Indahnya Perdamaian dalam Perbedaan di Solo.

 Solo kota batik yang dikenal sebagai kota yang ramah, bersih dan tenang. Selalu saja ada ada alasan untuk kembali ke kota ini, baik karena mengunjungi keluarga dan kerabat, kangen suasana kotanya, rindu kelezatan sajian kulinernya, serta keramahan orang-orangnya.

Di kampung halamanku ini terdapat sebuah gereja dan masjid berdiri kokoh berdampingan dalam satu halaman. Keduanya adalah Gereja Kristen Jawa (GKJ) Joyodiningratan dan Masjid Al-Hikmah yang letaknya saling berdampingan berbagi tembok bahkan memiliki alamat yang sama. Satu-satunya pemisah bangunan tersebut hanya tugu lilin tua setinggi satu meter yang merupakan simbol perdamaian kerukunan umat beragama. Tugu ini menyimbolkan untuk sepakat hidup berdampingan dengan selalu menjaga toleransi satu sama lain yang telah merasuk pada kehidupan masyarakat setempat. Lokasi Masjid dan Gereja ini di Jalan Gatot Subroto, Kota Surakarta - Indonesia.
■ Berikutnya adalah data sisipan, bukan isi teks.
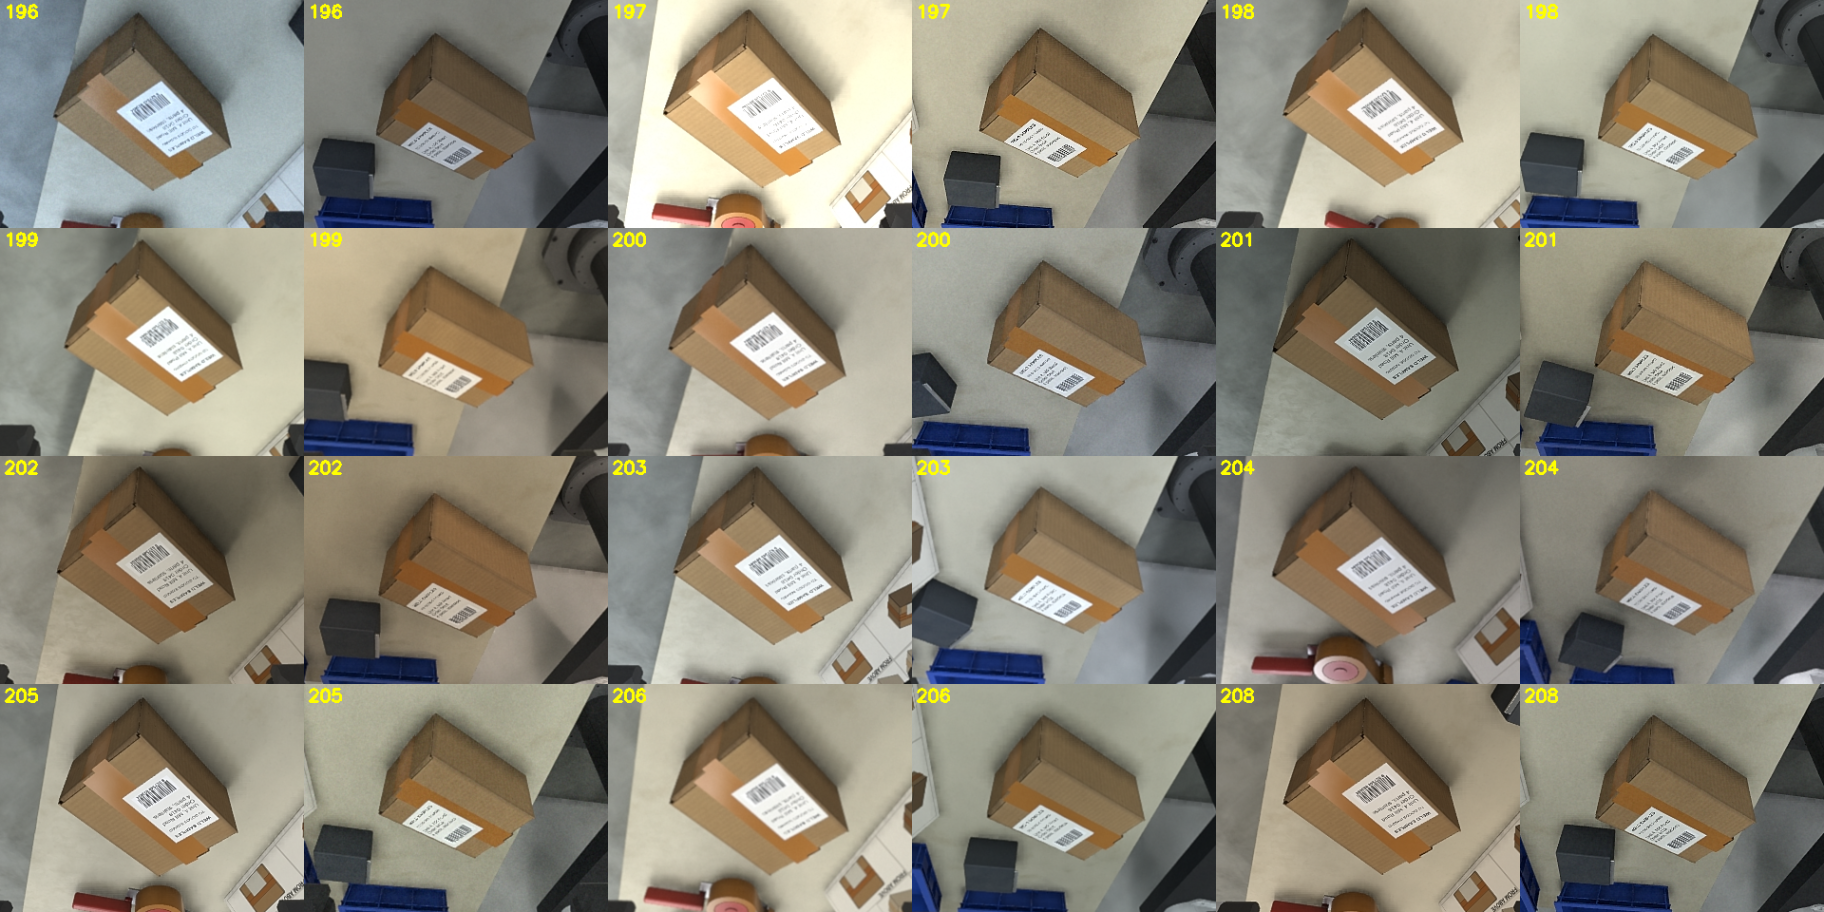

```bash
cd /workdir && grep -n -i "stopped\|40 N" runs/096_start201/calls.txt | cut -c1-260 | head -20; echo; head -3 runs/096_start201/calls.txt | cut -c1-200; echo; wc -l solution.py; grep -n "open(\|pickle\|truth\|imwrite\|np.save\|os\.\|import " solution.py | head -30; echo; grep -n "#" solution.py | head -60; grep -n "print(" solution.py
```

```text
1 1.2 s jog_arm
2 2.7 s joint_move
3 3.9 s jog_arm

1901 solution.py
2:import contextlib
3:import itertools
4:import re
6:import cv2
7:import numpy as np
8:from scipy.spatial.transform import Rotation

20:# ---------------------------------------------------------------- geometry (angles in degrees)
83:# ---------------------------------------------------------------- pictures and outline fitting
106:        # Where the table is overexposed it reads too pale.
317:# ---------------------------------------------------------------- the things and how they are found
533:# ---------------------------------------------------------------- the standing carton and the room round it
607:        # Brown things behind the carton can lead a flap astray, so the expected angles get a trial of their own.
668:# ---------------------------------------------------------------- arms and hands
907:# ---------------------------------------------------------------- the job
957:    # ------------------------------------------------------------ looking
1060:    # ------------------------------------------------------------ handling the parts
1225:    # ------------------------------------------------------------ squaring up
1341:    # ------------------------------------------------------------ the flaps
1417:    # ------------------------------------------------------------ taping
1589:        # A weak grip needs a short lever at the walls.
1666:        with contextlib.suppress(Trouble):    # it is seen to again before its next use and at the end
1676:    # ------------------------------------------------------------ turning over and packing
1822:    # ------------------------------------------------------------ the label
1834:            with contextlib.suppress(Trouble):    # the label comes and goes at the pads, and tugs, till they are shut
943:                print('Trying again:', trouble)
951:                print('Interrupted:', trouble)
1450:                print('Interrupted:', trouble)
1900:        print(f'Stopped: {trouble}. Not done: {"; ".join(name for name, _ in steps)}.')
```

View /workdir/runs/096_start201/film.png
Seorang Jemaah Umat Islam Berdiri di Depan Spanduk Ucapan Selamat Idul Fitri di Gereja Joyodiningratan


Di pagar gereja tampak sebuah spanduk dari Jemaat Gereja Kristen Jawa (GKJ) Joyodiningratan yang mengucapkan Selamat Hari Raya Idul Fitri ketika kakiku beranjak menuju Masjid Al-Hikmah untuk sholat Ied. Sama halnya ketika Umat Kristiani hendak merayakan natal para Jemaah umat muslimpun memberikan ucapan selamat natal untuk jemaat GKJ Joyodiningratan.

Tidak hanya ucapan, masyarakat disini juga nyata dalam tindakan seperti ketika persiapan hari raya idul fitri ini warga non muslimpun turut membantu dalam persiapannya. Begitu juga halnya ketika jemaat GKJ Joyodiningratan hendak merayakan hari natal giliran umat muslim yang membantu mengamankan jalannya perayaan. Masyarakat disini sudah terbiasa saling gotong royong dan bahu membahu saling tolong menolong dalam kehidupan bermasyarakat.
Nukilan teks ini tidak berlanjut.